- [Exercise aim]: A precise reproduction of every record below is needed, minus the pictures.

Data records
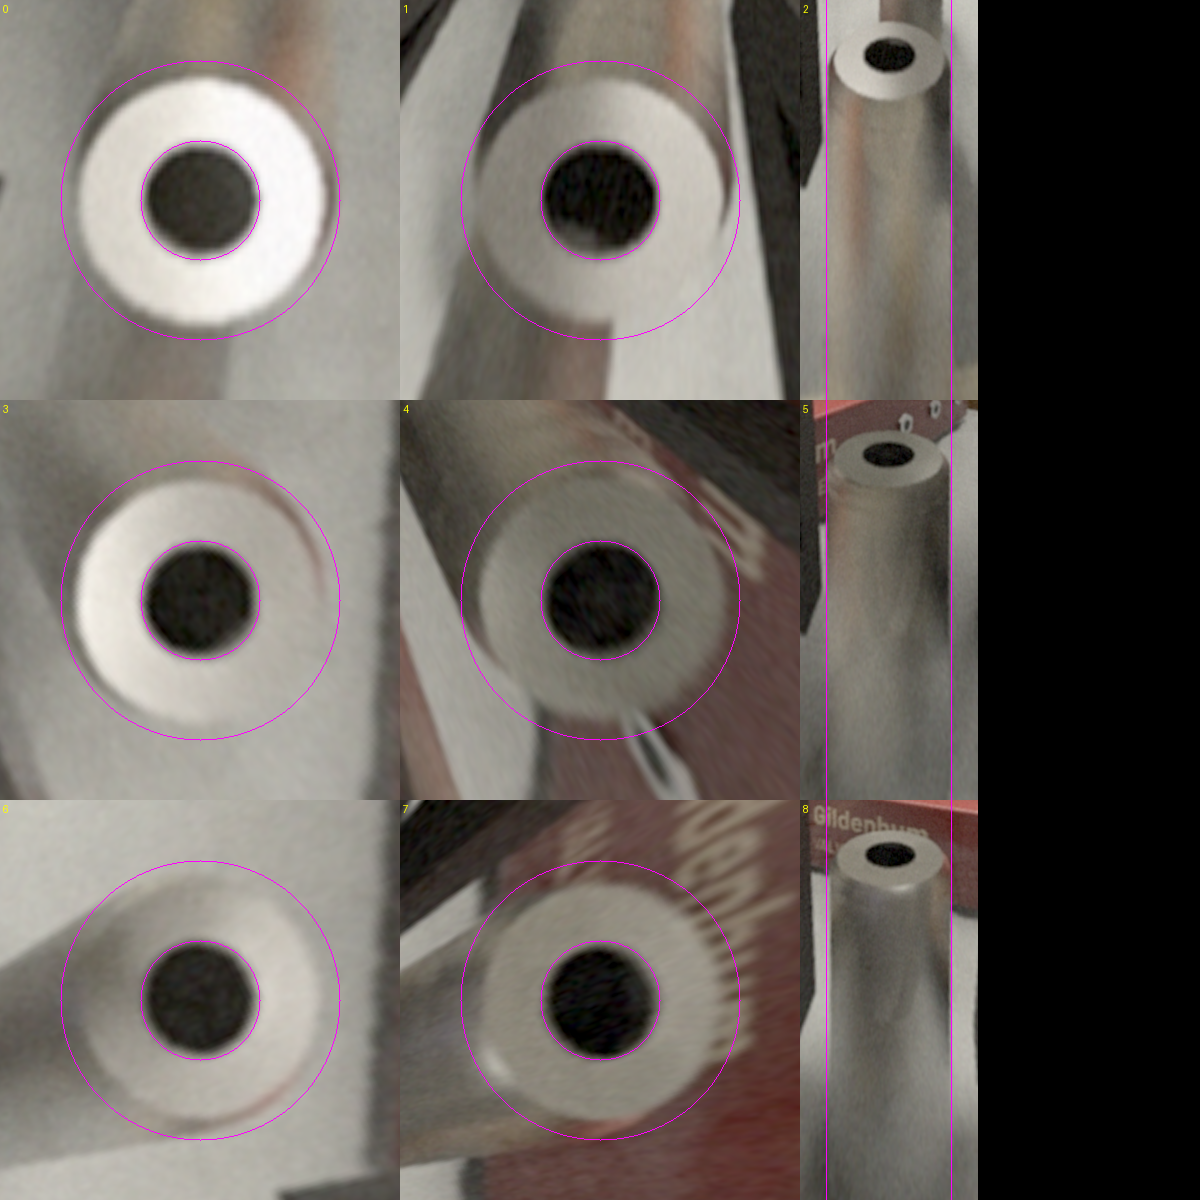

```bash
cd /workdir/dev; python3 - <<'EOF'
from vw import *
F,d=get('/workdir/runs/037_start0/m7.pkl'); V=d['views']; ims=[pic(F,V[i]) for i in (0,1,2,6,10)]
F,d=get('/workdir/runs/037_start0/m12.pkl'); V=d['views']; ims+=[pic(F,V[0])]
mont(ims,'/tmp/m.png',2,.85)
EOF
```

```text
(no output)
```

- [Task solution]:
```bash
cd /workdir/dev; python3 - <<'EOF'
from vw import *
F,d=get('/workdir/runs/037_start0/m7.pkl'); V=d['views']; ims=[pic(F,V[i]) for i in (0,1,2,6,10)]
F,d=get('/workdir/runs/037_start0/m12.pkl'); V=d['views']; ims+=[pic(F,V[0])]
mont(ims,'/tmp/m.png',2,.85)
EOF
```

```text
(no output)
```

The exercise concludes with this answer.